Presented by Brink Productions
Reviewed Monday 14th May 2012

Brink are on exciting and innovative ground with the latest offering from playwright, Nicki Bloom. Their latest work is a nightmare, from beginning to end, but in a good way. Insomniacs, like I, inhabit that space between waking and sleeping all too often, and just about everybody would have been there at some time, when the conscious and subconscious minds fight for control. Logical and illogical, real and surreal exist at the same time, confusingly mingling. This play is reminiscent of that experience. It is, in part, familiar, but there are impossible events juxtaposed against the familiar. Like a dream, scenes change suddenly and illogically, but are still part of the same nightmare. Some parts are vague and hazy, a scrim curtain recreates that mood for the audience, while others come into sharper focus. This all happens, and more, in Artistic Director Chris Drummond’s remarkably effective interpretation of Nicki Bloom’s play.

Wendy Todd’s design is an integral part of the production, not merely a performance space. The intimacy of the arrangement within the Queen’s Theatre adds a lot to that feeling of being caught up in a dream. With only three rows of seats around the performance area nobody is very far from the action. Geoff Cobham’s lighting design, too, is an important part of the performance, not just illumination. Cobham creates different spaces and atmospheric effects that heighten the sense of the unreal.

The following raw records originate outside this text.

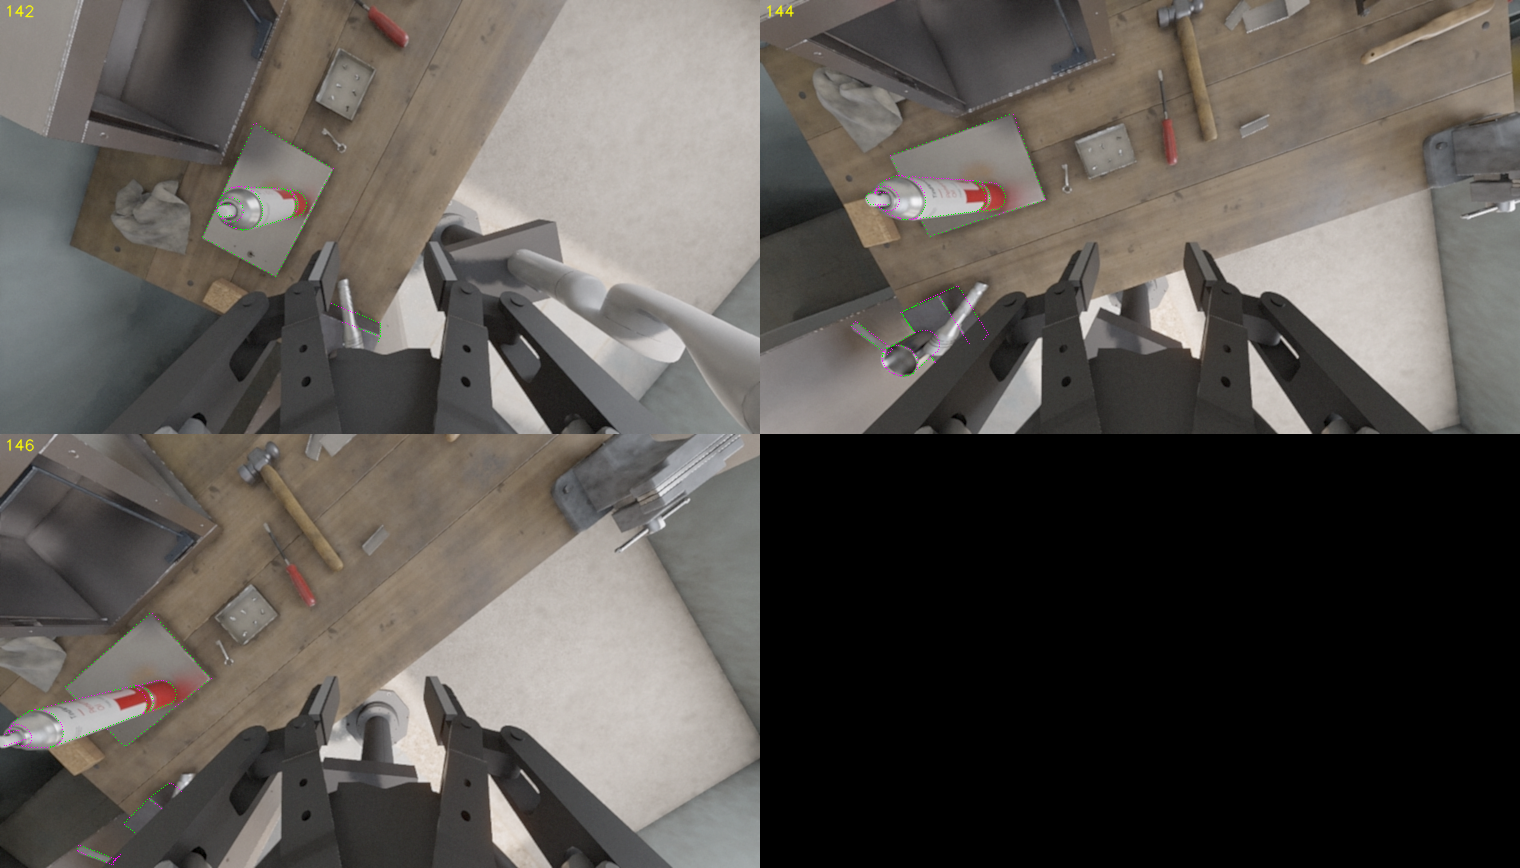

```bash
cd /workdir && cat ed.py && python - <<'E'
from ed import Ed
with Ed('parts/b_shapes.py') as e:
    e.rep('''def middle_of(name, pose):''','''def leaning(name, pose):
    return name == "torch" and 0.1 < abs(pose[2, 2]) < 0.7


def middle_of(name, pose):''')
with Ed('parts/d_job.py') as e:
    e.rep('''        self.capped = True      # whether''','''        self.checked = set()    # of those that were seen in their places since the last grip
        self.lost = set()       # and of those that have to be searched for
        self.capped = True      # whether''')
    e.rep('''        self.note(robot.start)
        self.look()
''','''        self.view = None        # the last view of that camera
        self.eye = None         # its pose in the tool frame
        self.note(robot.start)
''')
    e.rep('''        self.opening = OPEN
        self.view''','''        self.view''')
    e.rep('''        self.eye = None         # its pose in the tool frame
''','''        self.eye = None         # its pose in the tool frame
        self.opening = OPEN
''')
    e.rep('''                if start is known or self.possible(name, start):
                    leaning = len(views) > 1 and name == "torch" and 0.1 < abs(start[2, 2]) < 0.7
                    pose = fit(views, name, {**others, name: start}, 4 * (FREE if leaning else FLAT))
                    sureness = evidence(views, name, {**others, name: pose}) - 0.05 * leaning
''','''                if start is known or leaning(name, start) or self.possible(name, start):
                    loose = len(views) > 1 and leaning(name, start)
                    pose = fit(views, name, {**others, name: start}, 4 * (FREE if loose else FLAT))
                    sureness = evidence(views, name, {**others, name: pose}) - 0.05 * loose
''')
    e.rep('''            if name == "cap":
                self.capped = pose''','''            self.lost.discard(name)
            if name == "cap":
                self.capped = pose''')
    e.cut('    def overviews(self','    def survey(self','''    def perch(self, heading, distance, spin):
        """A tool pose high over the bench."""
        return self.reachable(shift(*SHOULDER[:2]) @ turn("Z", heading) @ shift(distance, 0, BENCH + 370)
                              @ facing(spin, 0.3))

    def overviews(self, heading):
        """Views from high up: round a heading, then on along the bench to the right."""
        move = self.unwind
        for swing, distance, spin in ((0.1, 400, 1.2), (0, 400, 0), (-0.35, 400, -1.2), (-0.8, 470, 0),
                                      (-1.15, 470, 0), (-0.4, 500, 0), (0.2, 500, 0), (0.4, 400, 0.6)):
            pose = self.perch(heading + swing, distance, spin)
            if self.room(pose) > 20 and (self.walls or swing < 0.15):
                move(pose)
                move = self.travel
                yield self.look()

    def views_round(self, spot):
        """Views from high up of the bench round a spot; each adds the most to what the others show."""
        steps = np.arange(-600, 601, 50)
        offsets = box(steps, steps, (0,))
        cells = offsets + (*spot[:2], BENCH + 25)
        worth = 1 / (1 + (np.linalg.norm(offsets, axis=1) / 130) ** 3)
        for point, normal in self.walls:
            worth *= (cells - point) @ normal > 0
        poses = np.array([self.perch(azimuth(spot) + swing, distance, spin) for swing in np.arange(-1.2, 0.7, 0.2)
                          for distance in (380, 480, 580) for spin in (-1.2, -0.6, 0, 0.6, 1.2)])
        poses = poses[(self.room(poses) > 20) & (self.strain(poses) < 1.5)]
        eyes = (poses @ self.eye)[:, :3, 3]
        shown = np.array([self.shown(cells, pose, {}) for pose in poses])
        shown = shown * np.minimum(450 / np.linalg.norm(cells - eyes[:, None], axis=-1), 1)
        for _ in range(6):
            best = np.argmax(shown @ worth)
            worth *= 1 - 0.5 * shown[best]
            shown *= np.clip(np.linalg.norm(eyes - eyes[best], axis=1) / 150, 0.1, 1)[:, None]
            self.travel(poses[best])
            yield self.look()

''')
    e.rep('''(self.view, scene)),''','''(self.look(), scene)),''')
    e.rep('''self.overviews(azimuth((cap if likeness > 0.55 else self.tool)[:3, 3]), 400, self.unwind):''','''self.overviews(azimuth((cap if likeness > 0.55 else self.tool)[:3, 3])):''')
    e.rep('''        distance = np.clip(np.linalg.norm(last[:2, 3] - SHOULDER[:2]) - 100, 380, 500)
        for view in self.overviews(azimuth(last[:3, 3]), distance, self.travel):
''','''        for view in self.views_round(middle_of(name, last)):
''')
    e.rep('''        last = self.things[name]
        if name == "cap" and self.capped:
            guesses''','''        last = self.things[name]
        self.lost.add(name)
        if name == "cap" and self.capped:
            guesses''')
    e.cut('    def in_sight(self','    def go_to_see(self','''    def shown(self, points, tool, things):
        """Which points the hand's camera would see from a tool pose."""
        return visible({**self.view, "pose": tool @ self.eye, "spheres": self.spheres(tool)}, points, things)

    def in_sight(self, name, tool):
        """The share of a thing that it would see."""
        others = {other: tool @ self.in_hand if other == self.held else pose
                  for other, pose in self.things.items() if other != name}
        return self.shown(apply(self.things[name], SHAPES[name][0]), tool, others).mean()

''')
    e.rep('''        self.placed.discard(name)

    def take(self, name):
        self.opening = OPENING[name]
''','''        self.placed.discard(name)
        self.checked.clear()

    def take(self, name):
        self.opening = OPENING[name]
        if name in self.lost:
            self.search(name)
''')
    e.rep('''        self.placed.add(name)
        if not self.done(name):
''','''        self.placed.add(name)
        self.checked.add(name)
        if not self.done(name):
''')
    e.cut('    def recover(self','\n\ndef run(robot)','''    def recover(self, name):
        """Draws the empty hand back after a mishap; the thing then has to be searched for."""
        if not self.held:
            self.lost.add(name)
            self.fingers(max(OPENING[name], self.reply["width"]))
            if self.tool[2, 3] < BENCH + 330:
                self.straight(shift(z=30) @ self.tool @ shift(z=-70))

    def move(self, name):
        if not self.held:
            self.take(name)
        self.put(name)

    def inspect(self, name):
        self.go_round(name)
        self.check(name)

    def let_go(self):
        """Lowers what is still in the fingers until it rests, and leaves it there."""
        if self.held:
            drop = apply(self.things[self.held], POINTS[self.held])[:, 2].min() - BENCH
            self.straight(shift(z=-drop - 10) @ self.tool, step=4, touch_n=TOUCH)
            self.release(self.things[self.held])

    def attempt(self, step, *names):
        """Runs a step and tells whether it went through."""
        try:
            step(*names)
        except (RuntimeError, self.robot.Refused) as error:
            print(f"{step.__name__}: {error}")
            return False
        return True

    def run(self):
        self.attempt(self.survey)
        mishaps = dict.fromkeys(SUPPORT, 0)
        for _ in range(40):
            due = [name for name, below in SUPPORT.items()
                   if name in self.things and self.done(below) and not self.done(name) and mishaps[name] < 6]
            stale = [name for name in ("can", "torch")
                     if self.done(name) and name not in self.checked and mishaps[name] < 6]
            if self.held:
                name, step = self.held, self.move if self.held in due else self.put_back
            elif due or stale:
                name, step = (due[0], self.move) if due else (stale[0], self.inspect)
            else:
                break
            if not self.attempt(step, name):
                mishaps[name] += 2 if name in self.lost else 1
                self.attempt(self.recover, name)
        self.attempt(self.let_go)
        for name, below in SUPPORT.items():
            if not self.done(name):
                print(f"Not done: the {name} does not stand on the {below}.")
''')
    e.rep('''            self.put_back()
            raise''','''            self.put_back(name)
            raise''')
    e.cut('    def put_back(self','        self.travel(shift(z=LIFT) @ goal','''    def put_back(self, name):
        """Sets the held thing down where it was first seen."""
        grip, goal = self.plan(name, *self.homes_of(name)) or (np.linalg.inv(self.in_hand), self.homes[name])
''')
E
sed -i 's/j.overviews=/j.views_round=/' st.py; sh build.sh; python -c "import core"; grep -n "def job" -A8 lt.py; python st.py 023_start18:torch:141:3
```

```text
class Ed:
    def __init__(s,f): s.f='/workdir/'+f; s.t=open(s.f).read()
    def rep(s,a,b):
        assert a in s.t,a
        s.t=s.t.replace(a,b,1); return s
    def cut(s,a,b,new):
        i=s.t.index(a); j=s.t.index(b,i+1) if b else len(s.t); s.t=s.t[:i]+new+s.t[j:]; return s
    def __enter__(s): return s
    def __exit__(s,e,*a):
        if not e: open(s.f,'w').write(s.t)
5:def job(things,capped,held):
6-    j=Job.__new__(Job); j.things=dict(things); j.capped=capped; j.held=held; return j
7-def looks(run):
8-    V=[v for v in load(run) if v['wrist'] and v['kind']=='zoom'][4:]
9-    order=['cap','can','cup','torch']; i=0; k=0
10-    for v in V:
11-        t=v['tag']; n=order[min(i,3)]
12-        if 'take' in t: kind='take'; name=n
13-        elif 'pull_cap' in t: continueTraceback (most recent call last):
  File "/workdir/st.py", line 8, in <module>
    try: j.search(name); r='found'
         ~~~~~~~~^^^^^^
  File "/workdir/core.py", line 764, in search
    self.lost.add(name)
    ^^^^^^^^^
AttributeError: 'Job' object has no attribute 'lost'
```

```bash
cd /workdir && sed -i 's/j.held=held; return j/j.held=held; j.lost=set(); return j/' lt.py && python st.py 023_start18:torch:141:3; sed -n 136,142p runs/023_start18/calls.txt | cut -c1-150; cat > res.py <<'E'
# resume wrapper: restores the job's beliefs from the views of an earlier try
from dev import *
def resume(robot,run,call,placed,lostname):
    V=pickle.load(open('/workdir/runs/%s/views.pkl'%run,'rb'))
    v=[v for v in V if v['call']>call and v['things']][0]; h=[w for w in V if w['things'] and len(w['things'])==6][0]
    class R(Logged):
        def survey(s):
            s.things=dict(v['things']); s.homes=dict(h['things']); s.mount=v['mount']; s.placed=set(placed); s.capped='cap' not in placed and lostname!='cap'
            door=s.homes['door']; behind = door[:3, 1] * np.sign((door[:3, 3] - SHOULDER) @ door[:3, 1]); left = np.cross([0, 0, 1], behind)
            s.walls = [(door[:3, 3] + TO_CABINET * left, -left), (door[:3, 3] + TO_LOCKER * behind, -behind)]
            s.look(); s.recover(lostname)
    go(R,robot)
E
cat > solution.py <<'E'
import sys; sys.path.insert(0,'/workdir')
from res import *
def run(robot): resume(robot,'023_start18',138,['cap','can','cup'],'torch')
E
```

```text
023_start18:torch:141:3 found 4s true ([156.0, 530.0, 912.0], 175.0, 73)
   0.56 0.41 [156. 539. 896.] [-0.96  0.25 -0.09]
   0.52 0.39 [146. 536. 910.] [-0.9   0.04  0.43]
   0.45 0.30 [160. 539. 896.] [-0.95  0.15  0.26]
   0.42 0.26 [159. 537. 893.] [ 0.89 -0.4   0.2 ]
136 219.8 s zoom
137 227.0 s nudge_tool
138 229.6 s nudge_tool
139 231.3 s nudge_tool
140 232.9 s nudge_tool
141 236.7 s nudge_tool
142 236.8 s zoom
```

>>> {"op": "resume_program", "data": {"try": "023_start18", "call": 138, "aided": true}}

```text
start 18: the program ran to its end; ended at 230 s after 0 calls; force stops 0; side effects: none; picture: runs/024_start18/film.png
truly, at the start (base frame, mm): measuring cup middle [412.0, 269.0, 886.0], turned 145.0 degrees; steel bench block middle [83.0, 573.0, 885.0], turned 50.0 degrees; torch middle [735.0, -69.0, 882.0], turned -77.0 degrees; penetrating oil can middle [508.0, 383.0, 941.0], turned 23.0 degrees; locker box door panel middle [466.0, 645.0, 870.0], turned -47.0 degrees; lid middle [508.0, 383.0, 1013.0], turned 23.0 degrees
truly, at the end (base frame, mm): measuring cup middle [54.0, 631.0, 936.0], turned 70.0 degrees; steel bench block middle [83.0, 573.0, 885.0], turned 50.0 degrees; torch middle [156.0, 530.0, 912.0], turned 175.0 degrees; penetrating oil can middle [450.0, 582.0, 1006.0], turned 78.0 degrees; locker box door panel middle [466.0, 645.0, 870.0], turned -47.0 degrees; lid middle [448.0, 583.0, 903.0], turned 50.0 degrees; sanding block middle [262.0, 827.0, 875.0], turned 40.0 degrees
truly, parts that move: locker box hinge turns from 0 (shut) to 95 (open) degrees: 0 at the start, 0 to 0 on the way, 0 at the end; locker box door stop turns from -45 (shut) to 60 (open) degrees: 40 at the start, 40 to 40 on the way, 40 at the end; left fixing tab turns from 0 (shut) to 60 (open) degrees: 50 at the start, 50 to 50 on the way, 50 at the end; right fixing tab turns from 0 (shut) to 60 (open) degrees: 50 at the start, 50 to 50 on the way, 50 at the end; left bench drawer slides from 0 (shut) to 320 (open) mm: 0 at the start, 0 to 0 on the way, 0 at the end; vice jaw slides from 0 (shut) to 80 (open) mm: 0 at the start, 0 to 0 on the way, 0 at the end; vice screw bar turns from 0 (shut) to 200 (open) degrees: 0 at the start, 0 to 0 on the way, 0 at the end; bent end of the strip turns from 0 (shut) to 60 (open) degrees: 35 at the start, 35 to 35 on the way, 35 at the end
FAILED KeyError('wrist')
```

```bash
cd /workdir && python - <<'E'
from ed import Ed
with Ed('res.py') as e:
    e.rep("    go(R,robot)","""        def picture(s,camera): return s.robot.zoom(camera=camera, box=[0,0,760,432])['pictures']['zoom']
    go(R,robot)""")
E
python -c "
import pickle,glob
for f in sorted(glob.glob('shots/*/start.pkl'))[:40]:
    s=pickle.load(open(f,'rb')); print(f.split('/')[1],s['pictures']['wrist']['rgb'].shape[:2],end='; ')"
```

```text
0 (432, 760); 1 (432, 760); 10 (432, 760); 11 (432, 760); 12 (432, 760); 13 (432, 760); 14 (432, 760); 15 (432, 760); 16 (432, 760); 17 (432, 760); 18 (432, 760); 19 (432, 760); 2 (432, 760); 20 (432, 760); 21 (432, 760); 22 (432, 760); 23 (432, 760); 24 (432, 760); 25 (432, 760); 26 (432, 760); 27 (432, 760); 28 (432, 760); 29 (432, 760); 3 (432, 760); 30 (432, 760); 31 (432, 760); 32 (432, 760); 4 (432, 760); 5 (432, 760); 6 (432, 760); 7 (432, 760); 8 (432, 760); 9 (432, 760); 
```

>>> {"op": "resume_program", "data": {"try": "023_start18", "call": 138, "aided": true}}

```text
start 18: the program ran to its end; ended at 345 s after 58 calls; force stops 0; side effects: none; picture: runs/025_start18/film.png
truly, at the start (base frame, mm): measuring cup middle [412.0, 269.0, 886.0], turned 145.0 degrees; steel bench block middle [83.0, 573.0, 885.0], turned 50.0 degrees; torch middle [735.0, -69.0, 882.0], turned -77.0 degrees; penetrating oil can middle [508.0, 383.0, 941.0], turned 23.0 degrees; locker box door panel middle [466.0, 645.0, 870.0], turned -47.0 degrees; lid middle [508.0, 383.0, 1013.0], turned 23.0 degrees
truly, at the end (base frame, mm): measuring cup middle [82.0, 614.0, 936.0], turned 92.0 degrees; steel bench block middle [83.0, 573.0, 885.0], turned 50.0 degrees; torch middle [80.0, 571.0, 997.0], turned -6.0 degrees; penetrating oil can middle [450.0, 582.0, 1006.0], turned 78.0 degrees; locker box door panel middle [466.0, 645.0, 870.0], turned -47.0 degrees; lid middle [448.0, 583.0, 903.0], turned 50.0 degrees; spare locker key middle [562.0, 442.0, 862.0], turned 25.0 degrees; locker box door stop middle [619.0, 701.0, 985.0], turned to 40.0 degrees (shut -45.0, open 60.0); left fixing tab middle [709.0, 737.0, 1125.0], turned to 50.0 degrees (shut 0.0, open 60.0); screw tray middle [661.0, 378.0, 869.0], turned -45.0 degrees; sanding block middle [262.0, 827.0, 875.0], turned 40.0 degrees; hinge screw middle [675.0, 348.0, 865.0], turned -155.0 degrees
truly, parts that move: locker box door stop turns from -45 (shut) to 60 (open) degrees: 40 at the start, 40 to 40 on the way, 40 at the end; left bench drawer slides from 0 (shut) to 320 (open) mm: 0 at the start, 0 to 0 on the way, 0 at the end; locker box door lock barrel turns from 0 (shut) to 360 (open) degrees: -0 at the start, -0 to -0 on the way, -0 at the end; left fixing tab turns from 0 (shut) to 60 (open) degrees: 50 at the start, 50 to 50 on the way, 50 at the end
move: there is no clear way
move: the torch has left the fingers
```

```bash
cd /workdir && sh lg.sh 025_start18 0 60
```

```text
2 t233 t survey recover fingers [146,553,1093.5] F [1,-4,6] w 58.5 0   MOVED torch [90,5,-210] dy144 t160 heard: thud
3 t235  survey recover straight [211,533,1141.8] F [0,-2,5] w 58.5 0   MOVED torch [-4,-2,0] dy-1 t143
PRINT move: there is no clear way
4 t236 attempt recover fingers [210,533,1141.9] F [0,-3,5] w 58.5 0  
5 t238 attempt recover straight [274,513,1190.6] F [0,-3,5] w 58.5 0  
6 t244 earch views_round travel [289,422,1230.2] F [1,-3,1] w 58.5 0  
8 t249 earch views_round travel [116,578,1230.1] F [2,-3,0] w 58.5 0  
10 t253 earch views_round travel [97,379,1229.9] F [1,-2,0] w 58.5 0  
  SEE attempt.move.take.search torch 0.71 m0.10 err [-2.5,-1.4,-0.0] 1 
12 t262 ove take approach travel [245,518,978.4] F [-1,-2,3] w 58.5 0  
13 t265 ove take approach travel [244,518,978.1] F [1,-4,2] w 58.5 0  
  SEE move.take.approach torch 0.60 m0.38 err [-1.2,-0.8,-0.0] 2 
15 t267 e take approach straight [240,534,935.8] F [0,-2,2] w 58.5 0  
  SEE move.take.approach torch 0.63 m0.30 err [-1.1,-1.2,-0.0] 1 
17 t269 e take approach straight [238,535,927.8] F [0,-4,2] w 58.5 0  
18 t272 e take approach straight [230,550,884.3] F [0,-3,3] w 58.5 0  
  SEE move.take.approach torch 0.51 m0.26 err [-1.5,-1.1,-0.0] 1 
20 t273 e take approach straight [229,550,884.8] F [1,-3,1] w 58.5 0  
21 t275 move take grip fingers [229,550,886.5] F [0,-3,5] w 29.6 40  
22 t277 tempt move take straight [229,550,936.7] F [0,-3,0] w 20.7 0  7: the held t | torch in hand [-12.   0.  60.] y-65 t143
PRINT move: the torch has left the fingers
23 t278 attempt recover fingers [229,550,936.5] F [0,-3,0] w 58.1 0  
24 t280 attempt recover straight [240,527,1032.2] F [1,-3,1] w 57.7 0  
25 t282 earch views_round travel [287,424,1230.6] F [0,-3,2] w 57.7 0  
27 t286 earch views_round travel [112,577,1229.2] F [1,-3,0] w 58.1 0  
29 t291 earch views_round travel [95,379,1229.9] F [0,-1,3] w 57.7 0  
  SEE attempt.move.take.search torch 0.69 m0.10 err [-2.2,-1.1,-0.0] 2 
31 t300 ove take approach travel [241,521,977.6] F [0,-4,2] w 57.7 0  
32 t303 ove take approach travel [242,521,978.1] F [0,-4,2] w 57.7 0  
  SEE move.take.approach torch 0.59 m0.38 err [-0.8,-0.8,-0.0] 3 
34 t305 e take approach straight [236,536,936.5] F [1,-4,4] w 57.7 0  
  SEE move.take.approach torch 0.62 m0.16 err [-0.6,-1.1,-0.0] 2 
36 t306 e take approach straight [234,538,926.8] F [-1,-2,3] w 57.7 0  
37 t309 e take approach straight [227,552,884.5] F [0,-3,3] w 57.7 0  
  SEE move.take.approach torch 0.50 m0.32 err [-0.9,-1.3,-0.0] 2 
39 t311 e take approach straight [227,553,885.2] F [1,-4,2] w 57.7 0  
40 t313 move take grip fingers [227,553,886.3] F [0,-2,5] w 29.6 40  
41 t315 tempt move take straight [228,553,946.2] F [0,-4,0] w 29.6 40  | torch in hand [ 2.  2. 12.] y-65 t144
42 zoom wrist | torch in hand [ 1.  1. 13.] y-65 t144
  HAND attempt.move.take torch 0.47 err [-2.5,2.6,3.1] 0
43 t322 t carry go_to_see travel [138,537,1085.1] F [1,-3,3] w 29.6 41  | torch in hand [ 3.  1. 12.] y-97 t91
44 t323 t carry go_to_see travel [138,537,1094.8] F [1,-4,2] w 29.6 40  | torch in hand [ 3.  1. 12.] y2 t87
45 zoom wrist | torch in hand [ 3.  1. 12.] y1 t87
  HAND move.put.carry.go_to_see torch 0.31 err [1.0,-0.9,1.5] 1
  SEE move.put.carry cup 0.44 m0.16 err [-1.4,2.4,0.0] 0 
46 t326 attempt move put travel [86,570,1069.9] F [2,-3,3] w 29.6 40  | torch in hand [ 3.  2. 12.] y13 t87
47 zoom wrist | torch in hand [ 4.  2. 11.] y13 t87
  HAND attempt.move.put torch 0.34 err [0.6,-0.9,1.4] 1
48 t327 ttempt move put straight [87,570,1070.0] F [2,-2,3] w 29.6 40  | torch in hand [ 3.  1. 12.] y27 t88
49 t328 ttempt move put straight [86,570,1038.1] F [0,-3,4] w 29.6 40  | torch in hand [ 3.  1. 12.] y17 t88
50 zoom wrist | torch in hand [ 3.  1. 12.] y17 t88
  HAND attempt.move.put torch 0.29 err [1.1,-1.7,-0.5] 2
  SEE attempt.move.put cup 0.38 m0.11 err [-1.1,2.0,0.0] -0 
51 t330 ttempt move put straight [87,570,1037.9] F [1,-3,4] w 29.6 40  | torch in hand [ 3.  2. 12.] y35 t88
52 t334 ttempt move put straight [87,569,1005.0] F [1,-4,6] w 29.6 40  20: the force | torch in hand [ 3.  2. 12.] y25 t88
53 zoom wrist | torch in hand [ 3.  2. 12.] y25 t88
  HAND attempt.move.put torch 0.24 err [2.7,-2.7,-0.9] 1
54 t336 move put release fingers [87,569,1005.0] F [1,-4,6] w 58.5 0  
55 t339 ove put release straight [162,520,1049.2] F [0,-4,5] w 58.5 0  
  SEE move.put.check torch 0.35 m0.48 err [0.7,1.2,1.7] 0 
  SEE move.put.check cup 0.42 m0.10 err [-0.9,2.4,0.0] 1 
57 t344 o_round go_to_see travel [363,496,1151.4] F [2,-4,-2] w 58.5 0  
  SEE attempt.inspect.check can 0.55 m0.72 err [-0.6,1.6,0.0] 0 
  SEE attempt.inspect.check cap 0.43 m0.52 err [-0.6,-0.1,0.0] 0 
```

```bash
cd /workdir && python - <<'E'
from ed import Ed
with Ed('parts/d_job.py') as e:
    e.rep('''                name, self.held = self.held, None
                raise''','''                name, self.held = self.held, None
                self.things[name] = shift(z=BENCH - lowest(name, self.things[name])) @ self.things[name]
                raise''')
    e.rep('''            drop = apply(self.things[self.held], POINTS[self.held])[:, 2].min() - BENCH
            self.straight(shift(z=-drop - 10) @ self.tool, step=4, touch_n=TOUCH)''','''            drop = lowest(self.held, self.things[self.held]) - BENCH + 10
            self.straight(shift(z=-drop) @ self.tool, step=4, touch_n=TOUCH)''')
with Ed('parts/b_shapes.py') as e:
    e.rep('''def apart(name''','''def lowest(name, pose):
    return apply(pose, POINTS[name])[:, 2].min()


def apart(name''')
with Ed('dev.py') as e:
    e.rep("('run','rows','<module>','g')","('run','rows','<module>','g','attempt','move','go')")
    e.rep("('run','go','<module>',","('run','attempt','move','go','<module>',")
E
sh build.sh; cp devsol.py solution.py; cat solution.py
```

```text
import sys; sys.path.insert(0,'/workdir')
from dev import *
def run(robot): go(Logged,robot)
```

The first part of the production references Shakespeare’s The Tempest, in which Prospero and his daughter are marooned on an island where he is in total control through his use of magic. We see similarities when a man tells his daughter that he “lights stars in the darkness, paints clouds in the sky and conjures the evening tide.”

As the production begins we peer through a scrim curtain into another world, an island where a man and a girl named Vera appear. She calls him Mr. Greene and he asks why she no longer calls him Poppa. He wants eggs for his breakfast, as always, and sends her to get them. She goes to a woman named Essie, who complains that it always her job to search for the eggs and climb trees to get them. A boy, Poor Tom, is washed ashore on this island. Vera thinks that she knows him, or perhaps she remembers him from the future.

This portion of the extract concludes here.